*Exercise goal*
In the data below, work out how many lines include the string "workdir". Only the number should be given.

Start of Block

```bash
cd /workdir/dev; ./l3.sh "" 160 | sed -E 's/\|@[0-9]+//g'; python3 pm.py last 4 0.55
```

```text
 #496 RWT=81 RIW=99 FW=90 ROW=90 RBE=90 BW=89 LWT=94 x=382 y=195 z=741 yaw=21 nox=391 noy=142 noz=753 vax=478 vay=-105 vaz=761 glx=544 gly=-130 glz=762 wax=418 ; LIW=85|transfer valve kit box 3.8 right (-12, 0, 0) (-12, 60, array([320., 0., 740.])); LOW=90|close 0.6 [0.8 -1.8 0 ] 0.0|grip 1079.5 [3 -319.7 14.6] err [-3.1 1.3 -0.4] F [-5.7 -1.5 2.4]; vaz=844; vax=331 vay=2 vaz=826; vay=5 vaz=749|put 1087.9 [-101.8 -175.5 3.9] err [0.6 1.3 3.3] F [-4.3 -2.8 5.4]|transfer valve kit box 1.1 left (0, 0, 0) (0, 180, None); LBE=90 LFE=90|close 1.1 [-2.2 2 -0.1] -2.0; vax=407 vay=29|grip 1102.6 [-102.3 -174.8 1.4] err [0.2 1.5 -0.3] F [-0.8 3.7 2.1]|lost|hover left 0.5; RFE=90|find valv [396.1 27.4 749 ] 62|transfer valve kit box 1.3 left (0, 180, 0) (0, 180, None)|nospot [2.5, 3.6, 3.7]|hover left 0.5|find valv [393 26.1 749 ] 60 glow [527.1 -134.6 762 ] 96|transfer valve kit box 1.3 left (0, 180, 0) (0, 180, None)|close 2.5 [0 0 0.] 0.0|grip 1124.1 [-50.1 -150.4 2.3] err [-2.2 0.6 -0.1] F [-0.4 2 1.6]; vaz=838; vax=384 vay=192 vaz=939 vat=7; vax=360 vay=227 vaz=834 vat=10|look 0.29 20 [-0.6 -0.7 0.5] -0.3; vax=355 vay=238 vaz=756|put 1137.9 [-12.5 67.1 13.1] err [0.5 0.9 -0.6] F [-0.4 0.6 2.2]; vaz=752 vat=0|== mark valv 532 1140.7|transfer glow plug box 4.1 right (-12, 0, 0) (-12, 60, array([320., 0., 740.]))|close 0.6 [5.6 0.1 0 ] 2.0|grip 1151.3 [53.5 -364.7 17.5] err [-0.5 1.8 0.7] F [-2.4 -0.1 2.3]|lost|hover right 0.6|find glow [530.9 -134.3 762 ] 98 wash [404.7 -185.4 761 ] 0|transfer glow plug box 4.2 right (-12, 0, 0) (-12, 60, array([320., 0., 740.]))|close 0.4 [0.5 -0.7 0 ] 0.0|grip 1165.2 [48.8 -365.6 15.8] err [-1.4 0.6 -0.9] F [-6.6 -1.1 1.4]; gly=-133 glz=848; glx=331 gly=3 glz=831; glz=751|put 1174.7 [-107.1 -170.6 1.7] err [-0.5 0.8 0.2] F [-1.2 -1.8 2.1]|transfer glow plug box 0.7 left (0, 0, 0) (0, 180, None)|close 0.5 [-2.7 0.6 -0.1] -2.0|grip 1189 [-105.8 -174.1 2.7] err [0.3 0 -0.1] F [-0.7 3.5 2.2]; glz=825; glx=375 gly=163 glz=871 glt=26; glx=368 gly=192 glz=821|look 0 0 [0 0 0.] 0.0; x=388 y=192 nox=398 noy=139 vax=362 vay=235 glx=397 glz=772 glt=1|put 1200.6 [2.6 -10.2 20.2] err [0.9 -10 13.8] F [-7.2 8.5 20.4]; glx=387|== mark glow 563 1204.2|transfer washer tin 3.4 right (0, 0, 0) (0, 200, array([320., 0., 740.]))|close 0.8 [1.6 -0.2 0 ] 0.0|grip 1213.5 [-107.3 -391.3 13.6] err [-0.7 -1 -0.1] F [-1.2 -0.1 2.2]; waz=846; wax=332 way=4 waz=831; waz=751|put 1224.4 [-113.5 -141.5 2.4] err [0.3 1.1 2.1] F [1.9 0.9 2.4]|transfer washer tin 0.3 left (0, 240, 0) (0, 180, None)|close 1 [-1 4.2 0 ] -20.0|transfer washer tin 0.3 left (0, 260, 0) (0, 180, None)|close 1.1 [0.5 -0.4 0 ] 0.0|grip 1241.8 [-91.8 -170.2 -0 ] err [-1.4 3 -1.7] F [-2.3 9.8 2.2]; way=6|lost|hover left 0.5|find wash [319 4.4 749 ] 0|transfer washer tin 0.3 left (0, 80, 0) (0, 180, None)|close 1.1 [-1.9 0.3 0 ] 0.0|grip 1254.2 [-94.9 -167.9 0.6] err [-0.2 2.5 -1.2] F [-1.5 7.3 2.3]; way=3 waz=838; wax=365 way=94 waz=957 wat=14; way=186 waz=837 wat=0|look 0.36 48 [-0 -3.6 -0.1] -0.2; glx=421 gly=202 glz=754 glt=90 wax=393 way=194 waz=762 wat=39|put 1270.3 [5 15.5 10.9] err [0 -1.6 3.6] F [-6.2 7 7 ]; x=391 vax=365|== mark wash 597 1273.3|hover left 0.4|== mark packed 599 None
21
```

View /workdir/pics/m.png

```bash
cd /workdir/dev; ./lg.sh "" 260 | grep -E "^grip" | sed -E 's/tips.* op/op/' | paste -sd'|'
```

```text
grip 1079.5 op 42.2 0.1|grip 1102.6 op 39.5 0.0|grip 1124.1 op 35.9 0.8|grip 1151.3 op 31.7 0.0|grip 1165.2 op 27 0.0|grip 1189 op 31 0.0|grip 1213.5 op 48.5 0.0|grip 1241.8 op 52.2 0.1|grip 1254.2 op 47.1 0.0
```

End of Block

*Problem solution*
3